Look at how the media portrays sports fans. The media generally portray sports fans as affable morons. We expect them to drink at least a six-pack a day. We expect them to be stupid, and easily enraged. We expect them to beat their wives when their team loses the Superbowl, and we expect them to riot in the streets when their team wins the Superbowl, but by and large, they are nice, likable people. That’s how the media portrays sports fans.
As a result, we tolerate sports fans, we celebrate them, and we make substantial allowances for their eccentricities. If this country can embrace, celebrate, and subsidize people who admire adults who play with balls, this country can embrace, celebrate and subsidize its recreational drug users, but first we have to overcome this learned prejudice.
Because of all of the media conditioning, when people see a pile of empty beer bottles alongside the roadway, they think: “Oh, those affable sports fans, they’re just too stupid to know any better. That’s why we have volunteers who remove roadside litter.”
…but when they see big pile of spent NO2 cartridges laying on the road, they think: “Those goddamn drug abusers. They have no respect, no sense of decency, and all they care about is their next fix. That’s why we have prisons.”
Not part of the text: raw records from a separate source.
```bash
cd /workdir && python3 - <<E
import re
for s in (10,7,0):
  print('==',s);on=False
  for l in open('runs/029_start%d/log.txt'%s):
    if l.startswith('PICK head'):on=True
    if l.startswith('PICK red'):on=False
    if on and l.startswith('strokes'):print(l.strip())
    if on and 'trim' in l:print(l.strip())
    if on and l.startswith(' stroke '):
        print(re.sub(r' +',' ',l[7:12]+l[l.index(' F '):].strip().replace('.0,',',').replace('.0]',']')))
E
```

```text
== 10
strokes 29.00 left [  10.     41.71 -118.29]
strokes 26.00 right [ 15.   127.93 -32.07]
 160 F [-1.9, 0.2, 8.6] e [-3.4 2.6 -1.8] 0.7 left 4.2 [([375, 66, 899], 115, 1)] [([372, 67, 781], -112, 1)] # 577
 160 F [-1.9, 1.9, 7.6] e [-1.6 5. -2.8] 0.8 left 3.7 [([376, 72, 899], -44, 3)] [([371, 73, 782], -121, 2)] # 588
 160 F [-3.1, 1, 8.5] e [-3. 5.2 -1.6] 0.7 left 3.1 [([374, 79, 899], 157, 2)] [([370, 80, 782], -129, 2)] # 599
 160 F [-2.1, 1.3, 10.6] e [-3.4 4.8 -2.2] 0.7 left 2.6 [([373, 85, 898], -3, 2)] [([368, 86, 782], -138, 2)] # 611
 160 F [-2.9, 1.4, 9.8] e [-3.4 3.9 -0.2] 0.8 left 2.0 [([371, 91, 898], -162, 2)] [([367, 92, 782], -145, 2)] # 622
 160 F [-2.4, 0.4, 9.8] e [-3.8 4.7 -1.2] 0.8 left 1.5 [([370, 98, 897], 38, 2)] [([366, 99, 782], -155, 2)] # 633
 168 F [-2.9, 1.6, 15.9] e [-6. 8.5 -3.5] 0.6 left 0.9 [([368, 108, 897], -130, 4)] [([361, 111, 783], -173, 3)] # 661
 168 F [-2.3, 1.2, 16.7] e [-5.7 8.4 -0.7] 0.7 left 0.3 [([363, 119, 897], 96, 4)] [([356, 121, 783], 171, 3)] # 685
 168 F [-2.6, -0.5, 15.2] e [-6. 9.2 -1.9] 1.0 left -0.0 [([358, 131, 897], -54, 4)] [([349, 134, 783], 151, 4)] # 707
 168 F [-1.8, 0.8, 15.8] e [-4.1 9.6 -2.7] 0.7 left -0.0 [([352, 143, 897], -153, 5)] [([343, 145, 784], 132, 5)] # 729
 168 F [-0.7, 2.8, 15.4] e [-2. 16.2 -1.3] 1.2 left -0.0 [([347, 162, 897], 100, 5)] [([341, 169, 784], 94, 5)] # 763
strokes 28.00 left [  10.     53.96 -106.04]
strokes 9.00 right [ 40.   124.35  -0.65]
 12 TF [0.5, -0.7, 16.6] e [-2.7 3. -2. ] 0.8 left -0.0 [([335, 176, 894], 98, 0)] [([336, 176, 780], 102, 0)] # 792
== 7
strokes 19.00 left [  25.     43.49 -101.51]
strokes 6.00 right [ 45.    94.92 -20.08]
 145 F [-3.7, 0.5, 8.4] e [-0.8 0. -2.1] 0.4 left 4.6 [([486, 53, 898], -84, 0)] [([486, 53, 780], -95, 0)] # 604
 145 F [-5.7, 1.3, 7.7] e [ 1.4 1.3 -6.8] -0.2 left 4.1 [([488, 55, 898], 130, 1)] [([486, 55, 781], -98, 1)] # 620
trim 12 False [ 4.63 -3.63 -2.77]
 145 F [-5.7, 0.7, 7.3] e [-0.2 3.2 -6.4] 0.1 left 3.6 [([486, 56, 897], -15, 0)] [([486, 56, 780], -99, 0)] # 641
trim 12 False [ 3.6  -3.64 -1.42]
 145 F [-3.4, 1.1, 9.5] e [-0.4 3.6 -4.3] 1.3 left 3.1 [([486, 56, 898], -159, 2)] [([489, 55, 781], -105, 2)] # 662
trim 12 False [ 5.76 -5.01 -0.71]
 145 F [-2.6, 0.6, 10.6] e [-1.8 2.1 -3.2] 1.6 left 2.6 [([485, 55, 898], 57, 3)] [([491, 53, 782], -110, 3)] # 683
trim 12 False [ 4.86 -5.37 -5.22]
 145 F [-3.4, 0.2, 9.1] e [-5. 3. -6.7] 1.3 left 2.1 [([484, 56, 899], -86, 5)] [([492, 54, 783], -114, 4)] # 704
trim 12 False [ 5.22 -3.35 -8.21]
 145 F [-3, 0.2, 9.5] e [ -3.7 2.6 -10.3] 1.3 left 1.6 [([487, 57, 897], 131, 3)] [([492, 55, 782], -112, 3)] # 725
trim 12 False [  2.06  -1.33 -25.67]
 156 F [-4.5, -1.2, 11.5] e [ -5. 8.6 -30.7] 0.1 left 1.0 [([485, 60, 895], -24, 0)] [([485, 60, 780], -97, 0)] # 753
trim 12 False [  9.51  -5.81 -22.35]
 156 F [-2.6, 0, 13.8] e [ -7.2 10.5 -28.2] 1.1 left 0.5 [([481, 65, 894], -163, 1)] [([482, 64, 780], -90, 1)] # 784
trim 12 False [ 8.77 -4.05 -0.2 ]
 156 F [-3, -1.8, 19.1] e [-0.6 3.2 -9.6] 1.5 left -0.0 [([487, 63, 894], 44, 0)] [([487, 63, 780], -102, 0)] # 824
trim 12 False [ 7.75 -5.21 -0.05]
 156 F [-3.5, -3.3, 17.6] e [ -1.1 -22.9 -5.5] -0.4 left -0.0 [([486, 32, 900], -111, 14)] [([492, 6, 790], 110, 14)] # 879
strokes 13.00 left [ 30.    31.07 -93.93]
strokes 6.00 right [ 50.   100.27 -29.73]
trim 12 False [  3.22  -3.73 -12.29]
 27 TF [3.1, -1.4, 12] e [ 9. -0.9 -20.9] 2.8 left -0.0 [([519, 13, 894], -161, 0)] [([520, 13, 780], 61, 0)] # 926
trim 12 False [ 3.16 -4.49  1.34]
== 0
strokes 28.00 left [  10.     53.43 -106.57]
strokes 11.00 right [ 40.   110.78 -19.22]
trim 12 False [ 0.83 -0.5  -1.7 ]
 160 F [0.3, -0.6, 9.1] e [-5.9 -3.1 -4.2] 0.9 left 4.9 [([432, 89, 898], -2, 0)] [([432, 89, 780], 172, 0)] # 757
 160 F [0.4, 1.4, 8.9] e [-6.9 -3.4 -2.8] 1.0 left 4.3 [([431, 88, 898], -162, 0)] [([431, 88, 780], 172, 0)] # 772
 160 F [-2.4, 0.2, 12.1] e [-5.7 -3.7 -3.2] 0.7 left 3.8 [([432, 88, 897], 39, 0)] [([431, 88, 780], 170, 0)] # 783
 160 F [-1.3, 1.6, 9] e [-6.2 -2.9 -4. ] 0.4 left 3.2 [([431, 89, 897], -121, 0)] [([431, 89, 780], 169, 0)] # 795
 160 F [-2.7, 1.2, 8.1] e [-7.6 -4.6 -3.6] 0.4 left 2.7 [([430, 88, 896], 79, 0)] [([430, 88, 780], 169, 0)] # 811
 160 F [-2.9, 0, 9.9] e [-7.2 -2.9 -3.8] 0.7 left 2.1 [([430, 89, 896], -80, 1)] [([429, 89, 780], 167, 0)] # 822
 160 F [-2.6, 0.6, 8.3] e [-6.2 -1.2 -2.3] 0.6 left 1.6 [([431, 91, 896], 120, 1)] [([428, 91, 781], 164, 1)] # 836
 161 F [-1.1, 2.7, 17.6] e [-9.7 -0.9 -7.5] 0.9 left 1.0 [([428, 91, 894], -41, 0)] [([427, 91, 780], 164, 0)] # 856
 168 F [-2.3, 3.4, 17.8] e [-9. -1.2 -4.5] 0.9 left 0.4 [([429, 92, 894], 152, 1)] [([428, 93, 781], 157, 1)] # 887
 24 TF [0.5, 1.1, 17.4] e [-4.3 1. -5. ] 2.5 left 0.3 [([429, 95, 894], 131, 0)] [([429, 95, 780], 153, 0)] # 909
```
So look, you kids who leave your spent whippit cartridges all over the roadside, I know whippets aren’t illegal, and you are still a kid, even if not an actual juvenile. I also know that whippets are hella fun, if you are careful.
I want you to have fun, and I want you to be careful, because I want all of your drug experiences to be injury, fatality, and arrest free, but mainly, I WANT YOU TO STOP DITCHING YOUR FUCKING NO2 CARTRIDGES ALL OVER THE FUCKING ROADS.
Those piles of cartridges make all drug abusers look bad. They set stoned/straight relations back at least a decade. I know its just good clean fun, but they look as bad as used needles.
Recycle them. Put them in the receptacle for “cans”, or barring that, the trash. If you are really into NO2, get one of those big 84 cu ft refillable tanks, put down the $150 or so deposit, and just buy the gas.
Those tanks hold a lot of NO2, enough to give you and all of your friends a few splitting headaches, with plenty to spare. So, share! That way, fewer people will have to buy those wasteful one shot cartridges, and you get your money back when you return the tank.
Please work with me on this. Let’s stop trashing the countryside with our spent whippit cartridges. Join the campaign to:
Just Say NO 2 NO2 Litter.
…And once in your life, preferably while you are still young, and your arteries are still flexible, sit down, take a great big deep breath of NO2, and hold it, while you are peaking on a strong LSD trip. It’s kinda like bungie jumping in reverse. Don’t forget to sit down first. Have fun kids.